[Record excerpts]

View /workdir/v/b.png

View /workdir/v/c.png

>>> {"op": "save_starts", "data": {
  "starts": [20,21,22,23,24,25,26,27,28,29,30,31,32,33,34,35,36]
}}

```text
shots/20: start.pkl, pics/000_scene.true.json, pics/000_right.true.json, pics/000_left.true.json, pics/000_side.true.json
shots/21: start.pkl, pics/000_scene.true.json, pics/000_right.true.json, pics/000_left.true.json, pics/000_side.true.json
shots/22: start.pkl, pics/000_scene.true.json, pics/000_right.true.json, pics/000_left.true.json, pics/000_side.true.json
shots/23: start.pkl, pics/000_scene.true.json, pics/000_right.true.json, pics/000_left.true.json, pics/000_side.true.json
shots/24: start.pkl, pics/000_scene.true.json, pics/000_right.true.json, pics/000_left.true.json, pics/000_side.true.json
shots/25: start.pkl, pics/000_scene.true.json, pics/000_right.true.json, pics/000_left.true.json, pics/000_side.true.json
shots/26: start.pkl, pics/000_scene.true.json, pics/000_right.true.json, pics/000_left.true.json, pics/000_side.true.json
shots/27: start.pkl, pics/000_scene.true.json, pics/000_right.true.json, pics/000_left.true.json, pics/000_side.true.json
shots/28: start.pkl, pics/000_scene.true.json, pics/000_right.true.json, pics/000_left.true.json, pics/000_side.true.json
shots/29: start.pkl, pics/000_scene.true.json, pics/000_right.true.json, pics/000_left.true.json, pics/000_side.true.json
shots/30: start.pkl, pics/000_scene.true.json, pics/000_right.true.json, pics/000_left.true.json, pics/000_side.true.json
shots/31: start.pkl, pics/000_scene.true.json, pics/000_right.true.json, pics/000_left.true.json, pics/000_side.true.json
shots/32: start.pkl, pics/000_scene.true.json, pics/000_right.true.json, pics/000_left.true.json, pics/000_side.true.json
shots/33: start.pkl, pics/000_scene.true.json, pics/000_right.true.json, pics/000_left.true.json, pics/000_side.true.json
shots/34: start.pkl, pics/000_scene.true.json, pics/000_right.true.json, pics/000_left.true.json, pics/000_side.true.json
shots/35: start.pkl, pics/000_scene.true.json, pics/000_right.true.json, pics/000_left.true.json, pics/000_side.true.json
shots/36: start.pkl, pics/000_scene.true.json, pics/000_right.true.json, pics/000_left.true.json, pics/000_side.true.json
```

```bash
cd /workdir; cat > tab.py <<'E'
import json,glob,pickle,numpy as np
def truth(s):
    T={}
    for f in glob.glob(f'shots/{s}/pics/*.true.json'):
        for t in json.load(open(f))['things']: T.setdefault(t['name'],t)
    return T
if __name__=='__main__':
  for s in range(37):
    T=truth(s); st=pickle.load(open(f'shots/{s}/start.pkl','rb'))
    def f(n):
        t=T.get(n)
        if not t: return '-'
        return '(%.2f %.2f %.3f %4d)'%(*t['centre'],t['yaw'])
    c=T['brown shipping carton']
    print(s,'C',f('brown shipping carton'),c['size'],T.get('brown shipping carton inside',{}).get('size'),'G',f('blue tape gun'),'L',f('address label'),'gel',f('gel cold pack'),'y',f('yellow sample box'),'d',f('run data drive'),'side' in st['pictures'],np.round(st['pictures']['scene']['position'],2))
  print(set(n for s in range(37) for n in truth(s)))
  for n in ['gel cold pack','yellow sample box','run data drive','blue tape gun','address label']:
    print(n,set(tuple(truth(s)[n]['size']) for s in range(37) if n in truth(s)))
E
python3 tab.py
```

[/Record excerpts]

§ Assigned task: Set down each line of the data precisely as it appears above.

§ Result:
View /workdir/v/b.png

View /workdir/v/c.png

>>> {"op": "save_starts", "data": {
  "starts": [20,21,22,23,24,25,26,27,28,29,30,31,32,33,34,35,36]
}}

```text
shots/20: start.pkl, pics/000_scene.true.json, pics/000_right.true.json, pics/000_left.true.json, pics/000_side.true.json
shots/21: start.pkl, pics/000_scene.true.json, pics/000_right.true.json, pics/000_left.true.json, pics/000_side.true.json
shots/22: start.pkl, pics/000_scene.true.json, pics/000_right.true.json, pics/000_left.true.json, pics/000_side.true.json
shots/23: start.pkl, pics/000_scene.true.json, pics/000_right.true.json, pics/000_left.true.json, pics/000_side.true.json
shots/24: start.pkl, pics/000_scene.true.json, pics/000_right.true.json, pics/000_left.true.json, pics/000_side.true.json
shots/25: start.pkl, pics/000_scene.true.json, pics/000_right.true.json, pics/000_left.true.json, pics/000_side.true.json
shots/26: start.pkl, pics/000_scene.true.json, pics/000_right.true.json, pics/000_left.true.json, pics/000_side.true.json
shots/27: start.pkl, pics/000_scene.true.json, pics/000_right.true.json, pics/000_left.true.json, pics/000_side.true.json
shots/28: start.pkl, pics/000_scene.true.json, pics/000_right.true.json, pics/000_left.true.json, pics/000_side.true.json
shots/29: start.pkl, pics/000_scene.true.json, pics/000_right.true.json, pics/000_left.true.json, pics/000_side.true.json
shots/30: start.pkl, pics/000_scene.true.json, pics/000_right.true.json, pics/000_left.true.json, pics/000_side.true.json
shots/31: start.pkl, pics/000_scene.true.json, pics/000_right.true.json, pics/000_left.true.json, pics/000_side.true.json
shots/32: start.pkl, pics/000_scene.true.json, pics/000_right.true.json, pics/000_left.true.json, pics/000_side.true.json
shots/33: start.pkl, pics/000_scene.true.json, pics/000_right.true.json, pics/000_left.true.json, pics/000_side.true.json
shots/34: start.pkl, pics/000_scene.true.json, pics/000_right.true.json, pics/000_left.true.json, pics/000_side.true.json
shots/35: start.pkl, pics/000_scene.true.json, pics/000_right.true.json, pics/000_left.true.json, pics/000_side.true.json
shots/36: start.pkl, pics/000_scene.true.json, pics/000_right.true.json, pics/000_left.true.json, pics/000_side.true.json
```

```bash
cd /workdir; cat > tab.py <<'E'
import json,glob,pickle,numpy as np
def truth(s):
    T={}
    for f in glob.glob(f'shots/{s}/pics/*.true.json'):
        for t in json.load(open(f))['things']: T.setdefault(t['name'],t)
    return T
if __name__=='__main__':
  for s in range(37):
    T=truth(s); st=pickle.load(open(f'shots/{s}/start.pkl','rb'))
    def f(n):
        t=T.get(n)
        if not t: return '-'
        return '(%.2f %.2f %.3f %4d)'%(*t['centre'],t['yaw'])
    c=T['brown shipping carton']
    print(s,'C',f('brown shipping carton'),c['size'],T.get('brown shipping carton inside',{}).get('size'),'G',f('blue tape gun'),'L',f('address label'),'gel',f('gel cold pack'),'y',f('yellow sample box'),'d',f('run data drive'),'side' in st['pictures'],np.round(st['pictures']['scene']['position'],2))
  print(set(n for s in range(37) for n in truth(s)))
  for n in ['gel cold pack','yellow sample box','run data drive','blue tape gun','address label']:
    print(n,set(tuple(truth(s)[n]['size']) for s in range(37) if n in truth(s)))
E
python3 tab.py
```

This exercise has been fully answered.